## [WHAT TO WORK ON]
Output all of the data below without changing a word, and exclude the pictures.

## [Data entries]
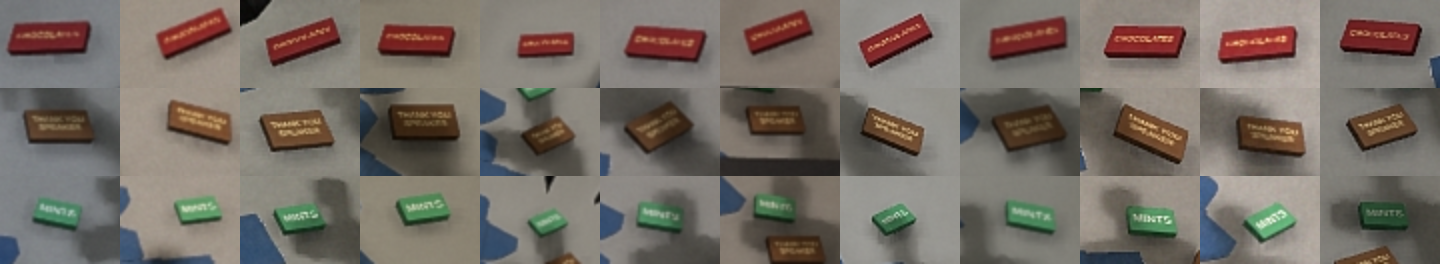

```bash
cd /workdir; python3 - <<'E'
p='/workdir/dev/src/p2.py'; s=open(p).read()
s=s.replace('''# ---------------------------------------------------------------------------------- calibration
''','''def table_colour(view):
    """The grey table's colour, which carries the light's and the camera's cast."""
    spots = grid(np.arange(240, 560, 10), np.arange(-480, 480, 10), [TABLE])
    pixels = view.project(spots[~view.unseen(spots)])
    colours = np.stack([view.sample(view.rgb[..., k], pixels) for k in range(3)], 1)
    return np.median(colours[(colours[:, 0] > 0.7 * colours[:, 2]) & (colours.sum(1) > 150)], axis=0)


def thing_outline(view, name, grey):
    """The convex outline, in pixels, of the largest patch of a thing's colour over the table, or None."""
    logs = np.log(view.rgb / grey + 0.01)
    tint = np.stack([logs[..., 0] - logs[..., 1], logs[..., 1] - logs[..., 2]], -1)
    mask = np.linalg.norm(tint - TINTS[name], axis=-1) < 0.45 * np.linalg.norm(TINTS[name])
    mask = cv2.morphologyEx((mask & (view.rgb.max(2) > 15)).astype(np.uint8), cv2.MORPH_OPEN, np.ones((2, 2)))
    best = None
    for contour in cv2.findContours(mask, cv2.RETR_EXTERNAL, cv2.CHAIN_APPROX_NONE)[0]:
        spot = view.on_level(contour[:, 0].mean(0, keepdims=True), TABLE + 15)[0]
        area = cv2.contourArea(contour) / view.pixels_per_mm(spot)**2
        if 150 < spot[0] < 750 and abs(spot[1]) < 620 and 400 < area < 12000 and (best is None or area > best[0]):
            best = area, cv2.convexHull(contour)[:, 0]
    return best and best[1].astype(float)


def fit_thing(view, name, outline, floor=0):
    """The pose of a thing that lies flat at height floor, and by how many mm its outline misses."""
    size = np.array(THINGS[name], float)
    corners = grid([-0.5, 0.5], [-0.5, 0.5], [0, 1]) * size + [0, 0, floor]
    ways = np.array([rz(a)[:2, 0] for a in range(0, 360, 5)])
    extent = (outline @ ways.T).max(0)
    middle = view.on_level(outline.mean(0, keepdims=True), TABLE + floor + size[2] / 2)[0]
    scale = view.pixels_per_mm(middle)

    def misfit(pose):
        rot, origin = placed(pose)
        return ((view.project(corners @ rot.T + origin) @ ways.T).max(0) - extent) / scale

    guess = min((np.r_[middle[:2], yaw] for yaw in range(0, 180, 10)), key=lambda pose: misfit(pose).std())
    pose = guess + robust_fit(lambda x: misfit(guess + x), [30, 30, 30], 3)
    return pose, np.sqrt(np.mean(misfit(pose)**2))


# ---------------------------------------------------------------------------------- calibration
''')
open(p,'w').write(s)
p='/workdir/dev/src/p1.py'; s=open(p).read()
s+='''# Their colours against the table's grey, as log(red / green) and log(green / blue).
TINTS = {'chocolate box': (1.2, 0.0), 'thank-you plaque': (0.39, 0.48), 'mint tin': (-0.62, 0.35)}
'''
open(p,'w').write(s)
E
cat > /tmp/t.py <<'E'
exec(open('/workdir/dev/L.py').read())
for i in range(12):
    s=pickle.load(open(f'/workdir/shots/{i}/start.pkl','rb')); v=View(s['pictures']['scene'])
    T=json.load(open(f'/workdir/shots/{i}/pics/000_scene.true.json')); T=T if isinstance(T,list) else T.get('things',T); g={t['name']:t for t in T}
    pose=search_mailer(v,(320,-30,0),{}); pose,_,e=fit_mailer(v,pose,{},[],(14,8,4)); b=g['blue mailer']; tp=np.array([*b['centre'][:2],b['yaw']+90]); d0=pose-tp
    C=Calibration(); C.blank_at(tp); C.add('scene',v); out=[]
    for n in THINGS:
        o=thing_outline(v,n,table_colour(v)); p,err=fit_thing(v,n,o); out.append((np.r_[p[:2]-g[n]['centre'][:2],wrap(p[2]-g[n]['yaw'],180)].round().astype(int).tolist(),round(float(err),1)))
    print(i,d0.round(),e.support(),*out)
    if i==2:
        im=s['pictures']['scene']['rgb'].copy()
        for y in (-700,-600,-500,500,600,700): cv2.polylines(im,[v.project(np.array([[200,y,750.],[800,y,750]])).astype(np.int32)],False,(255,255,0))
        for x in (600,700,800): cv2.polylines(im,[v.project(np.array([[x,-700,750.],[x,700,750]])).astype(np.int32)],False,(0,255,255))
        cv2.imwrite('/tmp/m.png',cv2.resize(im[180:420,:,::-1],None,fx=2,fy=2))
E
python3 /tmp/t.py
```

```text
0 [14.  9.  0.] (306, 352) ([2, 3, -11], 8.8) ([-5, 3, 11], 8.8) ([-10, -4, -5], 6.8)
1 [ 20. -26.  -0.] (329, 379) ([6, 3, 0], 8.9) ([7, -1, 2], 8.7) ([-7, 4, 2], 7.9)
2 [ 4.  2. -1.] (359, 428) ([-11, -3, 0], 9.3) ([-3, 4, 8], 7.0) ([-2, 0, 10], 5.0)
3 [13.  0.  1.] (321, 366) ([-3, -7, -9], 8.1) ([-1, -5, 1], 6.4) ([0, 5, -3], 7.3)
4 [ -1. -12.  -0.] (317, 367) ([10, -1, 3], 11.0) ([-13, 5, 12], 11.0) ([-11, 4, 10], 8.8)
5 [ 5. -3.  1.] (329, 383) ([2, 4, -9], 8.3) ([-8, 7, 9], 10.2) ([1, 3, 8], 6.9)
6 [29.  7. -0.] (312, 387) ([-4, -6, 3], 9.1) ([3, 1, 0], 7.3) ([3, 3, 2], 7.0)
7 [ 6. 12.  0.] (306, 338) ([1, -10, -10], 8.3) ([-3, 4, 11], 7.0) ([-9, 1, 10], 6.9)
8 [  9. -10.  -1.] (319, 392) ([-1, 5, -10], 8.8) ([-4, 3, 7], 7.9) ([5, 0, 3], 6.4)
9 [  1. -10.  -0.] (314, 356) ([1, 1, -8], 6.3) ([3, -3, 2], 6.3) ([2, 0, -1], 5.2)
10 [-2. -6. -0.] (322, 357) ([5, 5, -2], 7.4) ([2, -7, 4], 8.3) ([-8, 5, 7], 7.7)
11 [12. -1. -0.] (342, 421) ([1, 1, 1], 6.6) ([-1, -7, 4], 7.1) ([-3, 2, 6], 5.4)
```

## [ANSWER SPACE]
```bash
cd /workdir; python3 - <<'E'
p='/workdir/dev/src/p2.py'; s=open(p).read()
s=s.replace('''# ---------------------------------------------------------------------------------- calibration
''','''def table_colour(view):
    """The grey table's colour, which carries the light's and the camera's cast."""
    spots = grid(np.arange(240, 560, 10), np.arange(-480, 480, 10), [TABLE])
    pixels = view.project(spots[~view.unseen(spots)])
    colours = np.stack([view.sample(view.rgb[..., k], pixels) for k in range(3)], 1)
    return np.median(colours[(colours[:, 0] > 0.7 * colours[:, 2]) & (colours.sum(1) > 150)], axis=0)


def thing_outline(view, name, grey):
    """The convex outline, in pixels, of the largest patch of a thing's colour over the table, or None."""
    logs = np.log(view.rgb / grey + 0.01)
    tint = np.stack([logs[..., 0] - logs[..., 1], logs[..., 1] - logs[..., 2]], -1)
    mask = np.linalg.norm(tint - TINTS[name], axis=-1) < 0.45 * np.linalg.norm(TINTS[name])
    mask = cv2.morphologyEx((mask & (view.rgb.max(2) > 15)).astype(np.uint8), cv2.MORPH_OPEN, np.ones((2, 2)))
    best = None
    for contour in cv2.findContours(mask, cv2.RETR_EXTERNAL, cv2.CHAIN_APPROX_NONE)[0]:
        spot = view.on_level(contour[:, 0].mean(0, keepdims=True), TABLE + 15)[0]
        area = cv2.contourArea(contour) / view.pixels_per_mm(spot)**2
        if 150 < spot[0] < 750 and abs(spot[1]) < 620 and 400 < area < 12000 and (best is None or area > best[0]):
            best = area, cv2.convexHull(contour)[:, 0]
    return best and best[1].astype(float)


def fit_thing(view, name, outline, floor=0):
    """The pose of a thing that lies flat at height floor, and by how many mm its outline misses."""
    size = np.array(THINGS[name], float)
    corners = grid([-0.5, 0.5], [-0.5, 0.5], [0, 1]) * size + [0, 0, floor]
    ways = np.array([rz(a)[:2, 0] for a in range(0, 360, 5)])
    extent = (outline @ ways.T).max(0)
    middle = view.on_level(outline.mean(0, keepdims=True), TABLE + floor + size[2] / 2)[0]
    scale = view.pixels_per_mm(middle)

    def misfit(pose):
        rot, origin = placed(pose)
        return ((view.project(corners @ rot.T + origin) @ ways.T).max(0) - extent) / scale

    guess = min((np.r_[middle[:2], yaw] for yaw in range(0, 180, 10)), key=lambda pose: misfit(pose).std())
    pose = guess + robust_fit(lambda x: misfit(guess + x), [30, 30, 30], 3)
    return pose, np.sqrt(np.mean(misfit(pose)**2))


# ---------------------------------------------------------------------------------- calibration
''')
open(p,'w').write(s)
p='/workdir/dev/src/p1.py'; s=open(p).read()
s+='''# Their colours against the table's grey, as log(red / green) and log(green / blue).
TINTS = {'chocolate box': (1.2, 0.0), 'thank-you plaque': (0.39, 0.48), 'mint tin': (-0.62, 0.35)}
'''
open(p,'w').write(s)
E
cat > /tmp/t.py <<'E'
exec(open('/workdir/dev/L.py').read())
for i in range(12):
    s=pickle.load(open(f'/workdir/shots/{i}/start.pkl','rb')); v=View(s['pictures']['scene'])
    T=json.load(open(f'/workdir/shots/{i}/pics/000_scene.true.json')); T=T if isinstance(T,list) else T.get('things',T); g={t['name']:t for t in T}
    pose=search_mailer(v,(320,-30,0),{}); pose,_,e=fit_mailer(v,pose,{},[],(14,8,4)); b=g['blue mailer']; tp=np.array([*b['centre'][:2],b['yaw']+90]); d0=pose-tp
    C=Calibration(); C.blank_at(tp); C.add('scene',v); out=[]
    for n in THINGS:
        o=thing_outline(v,n,table_colour(v)); p,err=fit_thing(v,n,o); out.append((np.r_[p[:2]-g[n]['centre'][:2],wrap(p[2]-g[n]['yaw'],180)].round().astype(int).tolist(),round(float(err),1)))
    print(i,d0.round(),e.support(),*out)
    if i==2:
        im=s['pictures']['scene']['rgb'].copy()
        for y in (-700,-600,-500,500,600,700): cv2.polylines(im,[v.project(np.array([[200,y,750.],[800,y,750]])).astype(np.int32)],False,(255,255,0))
        for x in (600,700,800): cv2.polylines(im,[v.project(np.array([[x,-700,750.],[x,700,750]])).astype(np.int32)],False,(0,255,255))
        cv2.imwrite('/tmp/m.png',cv2.resize(im[180:420,:,::-1],None,fx=2,fy=2))
E
python3 /tmp/t.py
```

```text
0 [14.  9.  0.] (306, 352) ([2, 3, -11], 8.8) ([-5, 3, 11], 8.8) ([-10, -4, -5], 6.8)
1 [ 20. -26.  -0.] (329, 379) ([6, 3, 0], 8.9) ([7, -1, 2], 8.7) ([-7, 4, 2], 7.9)
2 [ 4.  2. -1.] (359, 428) ([-11, -3, 0], 9.3) ([-3, 4, 8], 7.0) ([-2, 0, 10], 5.0)
3 [13.  0.  1.] (321, 366) ([-3, -7, -9], 8.1) ([-1, -5, 1], 6.4) ([0, 5, -3], 7.3)
4 [ -1. -12.  -0.] (317, 367) ([10, -1, 3], 11.0) ([-13, 5, 12], 11.0) ([-11, 4, 10], 8.8)
5 [ 5. -3.  1.] (329, 383) ([2, 4, -9], 8.3) ([-8, 7, 9], 10.2) ([1, 3, 8], 6.9)
6 [29.  7. -0.] (312, 387) ([-4, -6, 3], 9.1) ([3, 1, 0], 7.3) ([3, 3, 2], 7.0)
7 [ 6. 12.  0.] (306, 338) ([1, -10, -10], 8.3) ([-3, 4, 11], 7.0) ([-9, 1, 10], 6.9)
8 [  9. -10.  -1.] (319, 392) ([-1, 5, -10], 8.8) ([-4, 3, 7], 7.9) ([5, 0, 3], 6.4)
9 [  1. -10.  -0.] (314, 356) ([1, 1, -8], 6.3) ([3, -3, 2], 6.3) ([2, 0, -1], 5.2)
10 [-2. -6. -0.] (322, 357) ([5, 5, -2], 7.4) ([2, -7, 4], 8.3) ([-8, 5, 7], 7.7)
11 [12. -1. -0.] (342, 421) ([1, 1, 1], 6.6) ([-1, -7, 4], 7.1) ([-3, 2, 6], 5.4)
```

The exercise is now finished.